Weight gain: Contrary to the popular image of pregnant women tossing back bon-bons, most women today are clearly instructed to watch their weight and gain no more than 25 to 35 pounds (and a lot less they if are overweight or obese). There is solid proof that if you gain less weight during pregnancy, your baby tends to be smaller, and if you gain more weight, your baby tends to be larger; both ends are associated with risks.
However, while larger babies tend to be associated with a more difficult delivery, smaller babies are associated with breathing difficulties and neurological issues. Thus, Oster suggests that you should actually be "more worried about gaining too little weight than too much."
Changing cat litter: Another under-the-radar but pervasive regulation on expectant moms is to not change kitty littler because it can be contaminated with toxoplasma from cats. Oster tells New York that this is "overblown — unless you have, like, three kittens in your house that are living outside and eating raw meat." However, there is a decent likelihood of being exposed to this parasite through gardening because, as Oster explains, "There are potentially more cats living in your yard than in your house."
But not everyone is ready to toast the new pregnancy manual, especially doctors. Alcohol consumption in particular is a pregnancy ban that the medical community is unwilling to relax. Dr. Donnica Moore tells ABC that, "There is no amount of alcohol in pregnancies that should be considered safe. Anything that the mother ingest flows through the placenta and blood stream to the fetus."
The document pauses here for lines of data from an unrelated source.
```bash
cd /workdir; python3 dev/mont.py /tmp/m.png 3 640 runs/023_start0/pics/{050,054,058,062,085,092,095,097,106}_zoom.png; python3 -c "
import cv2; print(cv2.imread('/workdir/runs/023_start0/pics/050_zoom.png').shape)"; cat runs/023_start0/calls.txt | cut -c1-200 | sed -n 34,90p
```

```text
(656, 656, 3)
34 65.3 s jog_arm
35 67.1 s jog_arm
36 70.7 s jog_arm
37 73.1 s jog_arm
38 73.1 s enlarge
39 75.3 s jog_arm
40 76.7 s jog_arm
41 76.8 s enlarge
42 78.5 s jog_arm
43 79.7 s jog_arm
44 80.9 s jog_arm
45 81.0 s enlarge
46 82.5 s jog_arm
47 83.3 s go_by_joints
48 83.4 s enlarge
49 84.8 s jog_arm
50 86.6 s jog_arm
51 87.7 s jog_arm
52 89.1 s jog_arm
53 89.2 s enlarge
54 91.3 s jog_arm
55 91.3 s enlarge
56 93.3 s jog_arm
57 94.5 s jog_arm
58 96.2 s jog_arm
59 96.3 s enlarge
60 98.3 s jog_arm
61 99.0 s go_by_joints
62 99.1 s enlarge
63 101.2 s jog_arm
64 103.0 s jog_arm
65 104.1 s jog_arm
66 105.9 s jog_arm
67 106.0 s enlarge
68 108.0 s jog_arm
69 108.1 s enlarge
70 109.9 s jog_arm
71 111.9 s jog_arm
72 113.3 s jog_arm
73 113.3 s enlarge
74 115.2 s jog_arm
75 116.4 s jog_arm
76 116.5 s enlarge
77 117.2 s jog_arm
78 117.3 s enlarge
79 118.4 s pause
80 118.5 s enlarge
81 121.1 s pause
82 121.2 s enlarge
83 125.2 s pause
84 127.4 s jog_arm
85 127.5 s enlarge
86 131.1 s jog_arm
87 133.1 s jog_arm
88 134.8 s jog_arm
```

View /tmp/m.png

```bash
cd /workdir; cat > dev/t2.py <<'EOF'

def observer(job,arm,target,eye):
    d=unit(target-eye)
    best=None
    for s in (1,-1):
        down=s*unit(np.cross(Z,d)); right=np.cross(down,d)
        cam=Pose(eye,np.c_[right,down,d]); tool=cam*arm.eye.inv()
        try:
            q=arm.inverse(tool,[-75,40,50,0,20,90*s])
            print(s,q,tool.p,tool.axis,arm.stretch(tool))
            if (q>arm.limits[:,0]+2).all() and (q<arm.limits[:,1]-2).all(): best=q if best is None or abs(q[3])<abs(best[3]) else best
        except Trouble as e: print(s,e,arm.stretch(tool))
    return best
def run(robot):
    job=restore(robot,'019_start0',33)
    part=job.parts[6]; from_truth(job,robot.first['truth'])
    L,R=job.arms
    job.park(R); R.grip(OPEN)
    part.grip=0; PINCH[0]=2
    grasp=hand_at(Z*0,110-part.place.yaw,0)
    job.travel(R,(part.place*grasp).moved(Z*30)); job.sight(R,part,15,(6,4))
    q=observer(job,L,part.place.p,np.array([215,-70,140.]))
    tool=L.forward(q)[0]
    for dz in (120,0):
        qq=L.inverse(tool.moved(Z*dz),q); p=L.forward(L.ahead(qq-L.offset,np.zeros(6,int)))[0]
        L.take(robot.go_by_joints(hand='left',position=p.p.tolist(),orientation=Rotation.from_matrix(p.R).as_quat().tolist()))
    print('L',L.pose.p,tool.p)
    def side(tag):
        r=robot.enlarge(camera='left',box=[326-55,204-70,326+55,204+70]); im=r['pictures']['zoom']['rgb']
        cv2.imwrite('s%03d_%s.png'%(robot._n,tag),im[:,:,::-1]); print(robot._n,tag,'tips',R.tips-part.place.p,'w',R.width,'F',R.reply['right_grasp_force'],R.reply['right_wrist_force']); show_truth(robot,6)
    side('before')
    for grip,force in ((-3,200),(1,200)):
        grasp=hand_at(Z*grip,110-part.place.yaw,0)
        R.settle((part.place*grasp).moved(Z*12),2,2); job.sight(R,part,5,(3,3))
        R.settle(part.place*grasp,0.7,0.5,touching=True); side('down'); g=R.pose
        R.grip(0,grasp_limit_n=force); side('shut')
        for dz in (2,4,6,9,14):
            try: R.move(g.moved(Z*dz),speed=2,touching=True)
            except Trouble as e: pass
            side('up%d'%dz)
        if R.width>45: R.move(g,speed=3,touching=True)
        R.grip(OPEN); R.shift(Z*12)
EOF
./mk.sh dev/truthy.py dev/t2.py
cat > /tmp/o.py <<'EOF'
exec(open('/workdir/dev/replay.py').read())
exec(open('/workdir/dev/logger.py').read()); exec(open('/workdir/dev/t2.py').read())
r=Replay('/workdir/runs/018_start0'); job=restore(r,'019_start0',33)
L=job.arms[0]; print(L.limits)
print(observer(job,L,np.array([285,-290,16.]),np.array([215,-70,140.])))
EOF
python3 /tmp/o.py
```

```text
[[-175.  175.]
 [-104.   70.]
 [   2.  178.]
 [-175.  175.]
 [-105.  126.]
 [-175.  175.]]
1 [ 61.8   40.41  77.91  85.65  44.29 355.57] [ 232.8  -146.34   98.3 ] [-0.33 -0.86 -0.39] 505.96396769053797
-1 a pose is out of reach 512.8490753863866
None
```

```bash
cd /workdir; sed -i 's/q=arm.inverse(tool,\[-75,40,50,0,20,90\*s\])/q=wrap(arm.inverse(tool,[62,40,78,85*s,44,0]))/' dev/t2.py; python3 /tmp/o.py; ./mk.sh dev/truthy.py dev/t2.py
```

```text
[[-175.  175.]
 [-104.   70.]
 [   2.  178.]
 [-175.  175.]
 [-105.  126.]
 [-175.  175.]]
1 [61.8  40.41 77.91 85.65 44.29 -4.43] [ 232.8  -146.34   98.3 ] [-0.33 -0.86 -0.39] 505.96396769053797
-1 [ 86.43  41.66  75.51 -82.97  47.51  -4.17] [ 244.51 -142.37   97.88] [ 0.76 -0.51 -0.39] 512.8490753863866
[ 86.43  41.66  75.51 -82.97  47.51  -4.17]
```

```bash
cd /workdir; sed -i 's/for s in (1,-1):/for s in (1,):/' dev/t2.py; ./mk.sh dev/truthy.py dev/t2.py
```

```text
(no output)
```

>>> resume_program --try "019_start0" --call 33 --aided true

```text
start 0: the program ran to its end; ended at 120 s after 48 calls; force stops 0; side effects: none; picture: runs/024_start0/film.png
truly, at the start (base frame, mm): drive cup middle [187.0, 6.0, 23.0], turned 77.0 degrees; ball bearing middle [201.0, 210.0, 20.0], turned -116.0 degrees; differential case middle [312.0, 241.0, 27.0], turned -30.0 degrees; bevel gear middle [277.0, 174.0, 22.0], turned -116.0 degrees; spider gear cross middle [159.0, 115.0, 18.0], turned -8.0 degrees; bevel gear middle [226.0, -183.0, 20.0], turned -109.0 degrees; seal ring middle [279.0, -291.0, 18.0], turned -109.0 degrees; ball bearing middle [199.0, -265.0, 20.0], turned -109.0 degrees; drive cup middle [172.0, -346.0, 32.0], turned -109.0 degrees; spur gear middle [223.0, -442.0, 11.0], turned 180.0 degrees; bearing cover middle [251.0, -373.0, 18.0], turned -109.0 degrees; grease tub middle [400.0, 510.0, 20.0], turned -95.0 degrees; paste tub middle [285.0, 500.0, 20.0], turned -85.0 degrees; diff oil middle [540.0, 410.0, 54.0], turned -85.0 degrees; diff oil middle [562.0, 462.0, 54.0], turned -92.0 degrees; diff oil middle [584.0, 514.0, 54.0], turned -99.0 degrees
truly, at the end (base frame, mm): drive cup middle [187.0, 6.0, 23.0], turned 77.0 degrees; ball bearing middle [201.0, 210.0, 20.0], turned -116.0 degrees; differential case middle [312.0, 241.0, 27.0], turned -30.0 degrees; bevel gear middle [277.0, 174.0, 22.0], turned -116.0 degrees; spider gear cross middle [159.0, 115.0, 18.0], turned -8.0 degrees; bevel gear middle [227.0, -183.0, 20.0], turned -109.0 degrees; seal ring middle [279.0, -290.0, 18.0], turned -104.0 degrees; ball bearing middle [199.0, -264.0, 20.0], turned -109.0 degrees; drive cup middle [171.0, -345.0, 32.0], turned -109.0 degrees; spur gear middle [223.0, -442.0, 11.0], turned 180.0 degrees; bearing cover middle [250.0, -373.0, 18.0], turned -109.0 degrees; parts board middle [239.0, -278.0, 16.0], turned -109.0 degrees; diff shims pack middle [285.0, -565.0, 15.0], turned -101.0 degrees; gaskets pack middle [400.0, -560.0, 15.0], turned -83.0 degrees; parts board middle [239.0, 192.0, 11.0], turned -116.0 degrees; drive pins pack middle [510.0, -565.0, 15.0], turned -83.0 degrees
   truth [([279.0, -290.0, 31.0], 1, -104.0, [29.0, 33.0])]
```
And Dr. Jennifer Ashton tells ABC that she disagrees with Oster's strictly analytical approach to pregnancy guidelines. "In general, it's very important for people to understand there's a lot more to practicing medicine than crunching numbers."
Even outside of medical professionals, there are skeptics of Oster's more laissez faire approach to pregnancy. "There are definitely still questions about what's safe and what's not," writes Melanie Abrahams, a senior editor at Parents, but "why take the risks?" She feels that too often Oster relies on an "'it worked for me' approach," and that some of her claims are a "flat-out danger to pregnant women and their families."
Ouch. Strong words, but this logic may win the hearts, if not the minds, of pregnant women. When it comes to something as sensitive and nerve-racking as pregnancy, more expectant mothers may side with the "why risk it?" reasoning.
Then again, Oster makes a compelling case for encouraging women to "assess risks for themselves" and to reject "categorical limits based on fuzzy science and half-baked research." If her book becomes a bestseller, it may just be a matter of time before champagne becomes standard fare at baby showers.